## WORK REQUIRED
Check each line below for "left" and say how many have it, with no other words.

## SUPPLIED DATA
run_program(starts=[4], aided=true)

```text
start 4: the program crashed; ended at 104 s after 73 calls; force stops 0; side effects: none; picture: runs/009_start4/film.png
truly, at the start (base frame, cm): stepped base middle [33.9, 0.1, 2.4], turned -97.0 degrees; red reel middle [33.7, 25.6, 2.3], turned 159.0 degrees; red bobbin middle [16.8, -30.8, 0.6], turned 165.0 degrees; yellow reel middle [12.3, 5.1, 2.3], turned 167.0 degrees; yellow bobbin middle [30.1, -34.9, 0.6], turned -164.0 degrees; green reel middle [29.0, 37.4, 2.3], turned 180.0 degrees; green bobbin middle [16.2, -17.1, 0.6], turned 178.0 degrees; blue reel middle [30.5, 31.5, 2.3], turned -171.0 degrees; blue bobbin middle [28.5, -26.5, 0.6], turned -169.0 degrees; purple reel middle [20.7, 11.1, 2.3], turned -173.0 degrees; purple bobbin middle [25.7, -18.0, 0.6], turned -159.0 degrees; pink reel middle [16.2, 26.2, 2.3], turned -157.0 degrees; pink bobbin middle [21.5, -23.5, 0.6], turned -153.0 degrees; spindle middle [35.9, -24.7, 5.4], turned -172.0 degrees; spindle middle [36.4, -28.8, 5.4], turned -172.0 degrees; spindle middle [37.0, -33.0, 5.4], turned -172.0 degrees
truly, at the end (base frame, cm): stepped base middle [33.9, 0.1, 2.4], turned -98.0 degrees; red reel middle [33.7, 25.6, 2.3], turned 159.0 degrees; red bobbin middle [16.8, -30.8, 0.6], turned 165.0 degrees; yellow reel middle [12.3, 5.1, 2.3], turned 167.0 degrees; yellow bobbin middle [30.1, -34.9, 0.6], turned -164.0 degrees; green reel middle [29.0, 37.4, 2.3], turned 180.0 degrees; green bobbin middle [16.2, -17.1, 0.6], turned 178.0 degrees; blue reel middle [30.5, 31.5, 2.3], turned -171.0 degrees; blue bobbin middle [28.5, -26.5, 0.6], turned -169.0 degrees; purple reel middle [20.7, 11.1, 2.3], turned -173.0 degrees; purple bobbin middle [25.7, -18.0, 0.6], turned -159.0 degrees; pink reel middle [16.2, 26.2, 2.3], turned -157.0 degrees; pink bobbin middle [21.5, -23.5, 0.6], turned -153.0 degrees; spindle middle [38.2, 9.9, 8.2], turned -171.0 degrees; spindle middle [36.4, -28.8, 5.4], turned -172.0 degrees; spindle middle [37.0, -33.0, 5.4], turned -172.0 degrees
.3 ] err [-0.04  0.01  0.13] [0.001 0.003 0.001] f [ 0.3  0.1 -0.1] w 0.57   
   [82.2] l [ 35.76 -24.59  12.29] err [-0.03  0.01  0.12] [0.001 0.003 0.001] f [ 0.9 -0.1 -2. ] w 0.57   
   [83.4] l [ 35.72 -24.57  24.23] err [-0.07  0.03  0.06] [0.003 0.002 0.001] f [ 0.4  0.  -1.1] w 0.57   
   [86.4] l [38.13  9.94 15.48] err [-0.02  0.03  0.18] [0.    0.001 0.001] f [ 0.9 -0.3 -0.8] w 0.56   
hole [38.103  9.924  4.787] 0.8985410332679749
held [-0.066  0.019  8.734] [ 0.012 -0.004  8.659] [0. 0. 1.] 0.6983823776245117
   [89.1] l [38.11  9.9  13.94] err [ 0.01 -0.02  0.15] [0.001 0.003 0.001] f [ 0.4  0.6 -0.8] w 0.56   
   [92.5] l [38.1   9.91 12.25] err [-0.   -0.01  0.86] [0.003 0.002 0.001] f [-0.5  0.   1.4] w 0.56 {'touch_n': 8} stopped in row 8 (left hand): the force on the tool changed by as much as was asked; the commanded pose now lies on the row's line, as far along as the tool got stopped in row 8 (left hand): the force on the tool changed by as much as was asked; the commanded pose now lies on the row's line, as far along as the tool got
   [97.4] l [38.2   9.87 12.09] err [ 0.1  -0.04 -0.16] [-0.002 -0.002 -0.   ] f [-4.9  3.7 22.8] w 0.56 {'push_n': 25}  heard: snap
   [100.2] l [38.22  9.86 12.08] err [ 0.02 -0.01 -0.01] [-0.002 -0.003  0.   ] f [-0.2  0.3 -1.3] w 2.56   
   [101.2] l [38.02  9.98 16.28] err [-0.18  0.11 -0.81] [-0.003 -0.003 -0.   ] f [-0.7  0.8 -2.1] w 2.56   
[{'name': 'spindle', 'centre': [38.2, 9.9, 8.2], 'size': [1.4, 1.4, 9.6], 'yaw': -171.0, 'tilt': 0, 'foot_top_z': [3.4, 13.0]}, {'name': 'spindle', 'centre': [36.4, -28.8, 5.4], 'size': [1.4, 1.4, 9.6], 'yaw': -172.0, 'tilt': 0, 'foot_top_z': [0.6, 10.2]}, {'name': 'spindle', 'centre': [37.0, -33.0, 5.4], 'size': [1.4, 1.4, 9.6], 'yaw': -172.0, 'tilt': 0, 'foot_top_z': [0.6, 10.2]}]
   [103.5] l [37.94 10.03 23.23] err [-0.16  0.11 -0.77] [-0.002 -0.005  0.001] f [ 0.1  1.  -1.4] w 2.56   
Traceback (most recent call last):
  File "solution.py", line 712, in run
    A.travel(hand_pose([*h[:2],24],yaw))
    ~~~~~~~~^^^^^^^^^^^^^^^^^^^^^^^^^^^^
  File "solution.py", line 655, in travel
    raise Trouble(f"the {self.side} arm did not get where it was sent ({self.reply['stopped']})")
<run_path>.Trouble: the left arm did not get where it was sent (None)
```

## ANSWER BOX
2